Expression patterns of Hippo pathway components in human cortex. (a) Heat map illustrating expression levels in Hippo pathway proteins from a gene expression array performed on control (n = 8) and HD (n = 14) human cortex samples. Colors indicate expression levels (blue = low to red = high). Overall there were more downregulated genes in human HD compared to control cortex. (b) Two-way ANOVA revealed a significant effect of genotype [F(2, 60) = 6.633, p = 0.0025] and treatment [F(1, 60) = 17.03, p = 0.0001] but no effect of interaction [F(2, 60) = 1.826, p = 0.1698] on gene expression from qPCR analysis. Sidak’s multiple comparison’s test demonstrated that there was a significant decrease in Meis1 (p < 0.001) and Sav1 (p < 0.05) expression in HD cortex compared to control but not a decrease in Lats2 expression (p > 0.05). (c) qPCR findings also demonstrated a significant decrease in Cyr61, another known YAP target gene, expression in HD cortex (black; n = 13) compared to control (grey; n = 8) (p = 0.0132 Mann-Whitney U Test). Data are presented as medians and min to max. *p < 0.05, **p < 0.01.

Figure 6

YAP/TEAD interactions are decreased in HD. (a) Representative blot from a co-immunoprecipitation assay using human cortex with anti-YAP antibody followed by immunoblotting with an anti-pan-TEAD antibody. (b) There was no change in TEAD levels in the input samples (p = 0.6857, Mann-Whitney U Test) (left) but there was a significant decrease in YAP/TEAD interactions (right) in HD cortex (black; n = 6) compared to control (grey; n = 7) as demonstrated in the IP samples (p = 0.0043, Mann-Whitney U Test). Data are presented as median and min-max values. *p < 0.05.

Figure 7

Disruption of YAP/TEAD interaction alters transcription.

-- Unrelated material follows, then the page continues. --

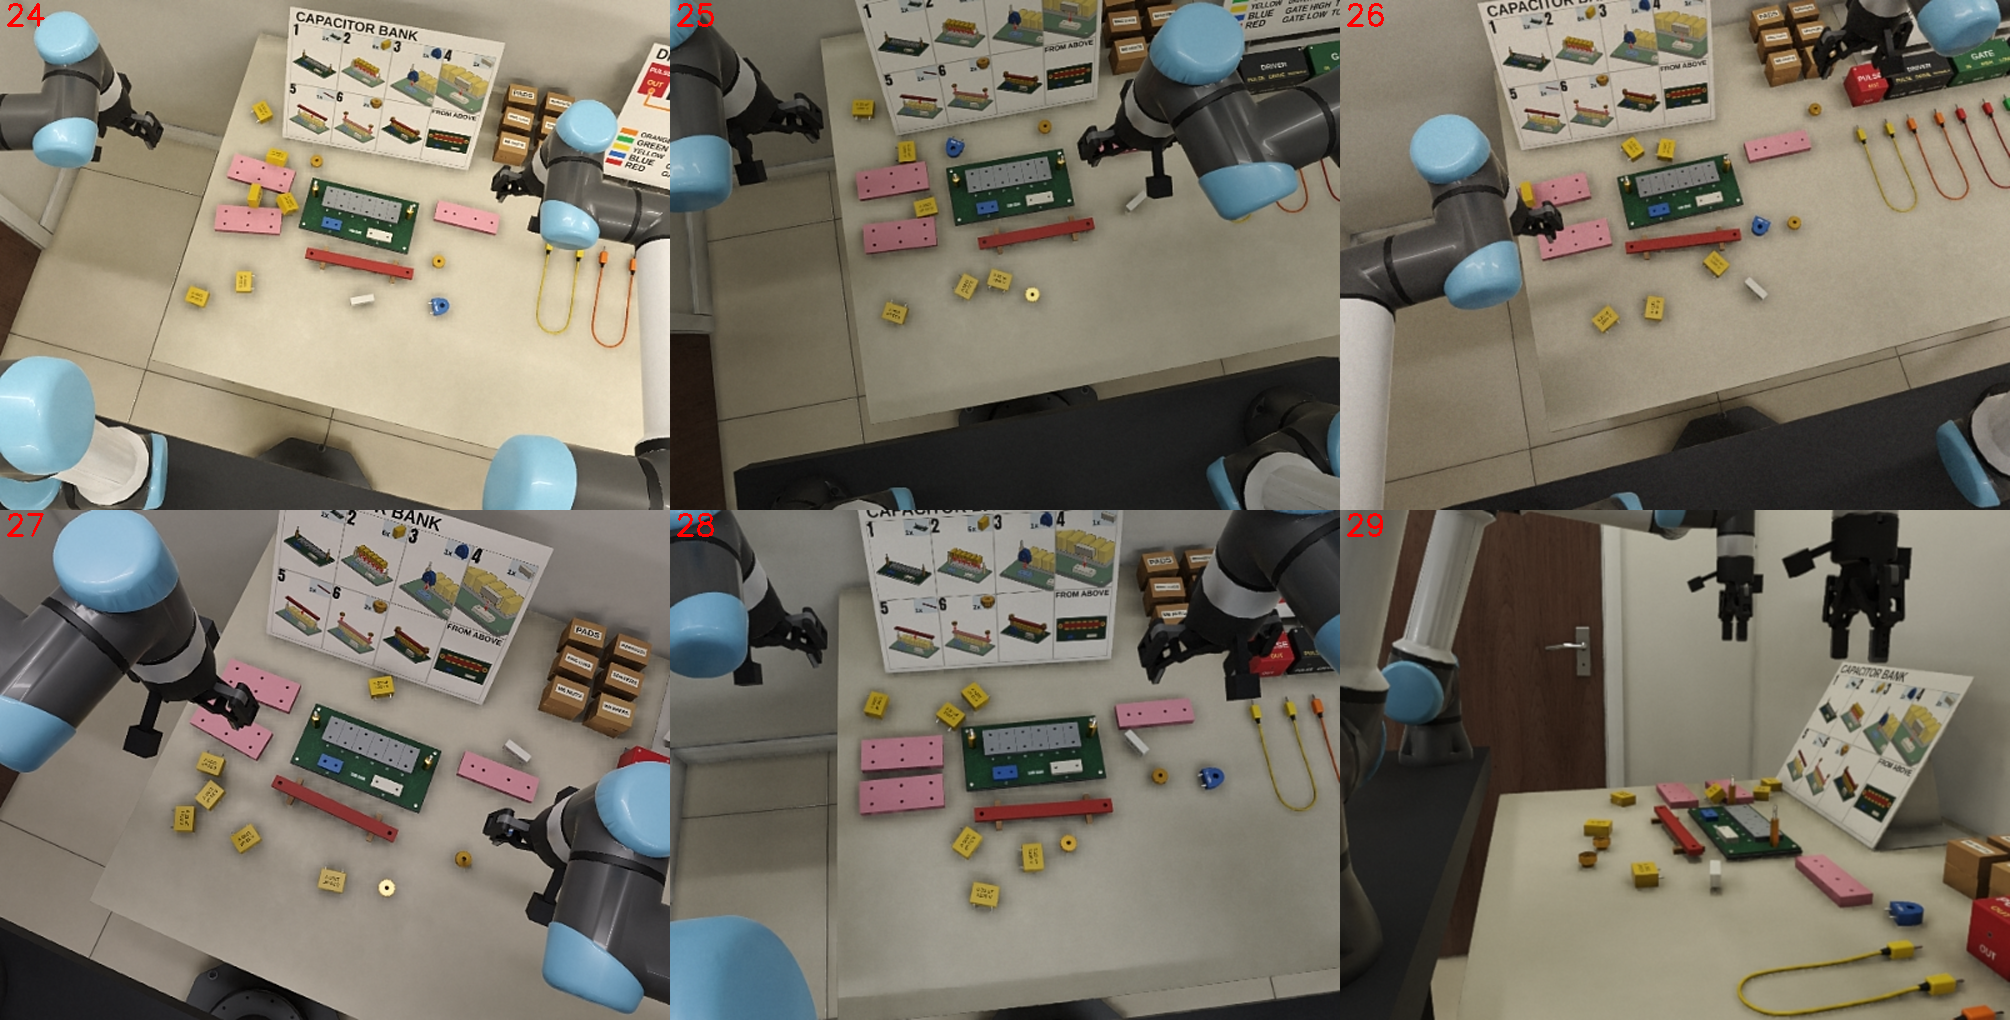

Two-way ANOVA demonstrated that there was a significant effect of gene [F(2, 12) = 23.87, p < 0.0001] but no effect of treatment [F(2, 36) = 1.144, p = 0.3298] or interaction [F(4, 36) = 2.019, p = 0.1124] on expression data from qPCR analysis. Tukey’s multiple comparison’s test a significant decrease in expression of the NADPH dehydrogenase (Dhrs4) (p = 0.0025), transcription factor 7 (Tcf7) (p = 0.0053), and vitamin D receptor (Vdr) (p = 0.0001) genes in untreated STHdh^Q7/Q7 cells (light grey) compared to untreated STHdh^Q111/Q111 cells (black; n = 5). In addition, verteporfin treatment (10 mM, 24 hours) in STHdh^Q7/Q7 cells (red; n = 5) also significantly decreased Vdr expression (p < 0.0001, Tukey’s post-hoc test) and produced a trend towards a decrease in Tcf7 expression (p = 0.1537, Tukey’s post-hoc test) compared to untreated STHdh^Q7/Q7 cells. However, verteporfin treatment did not affect Dhrs4 (p = 0.3535, Tukey’s post-hoc test) expression in STHdh^Q7/Q7 cells. Data are presented as median and min-max values. **p < 0.01, **p < 0.001, ****p < 0.0001.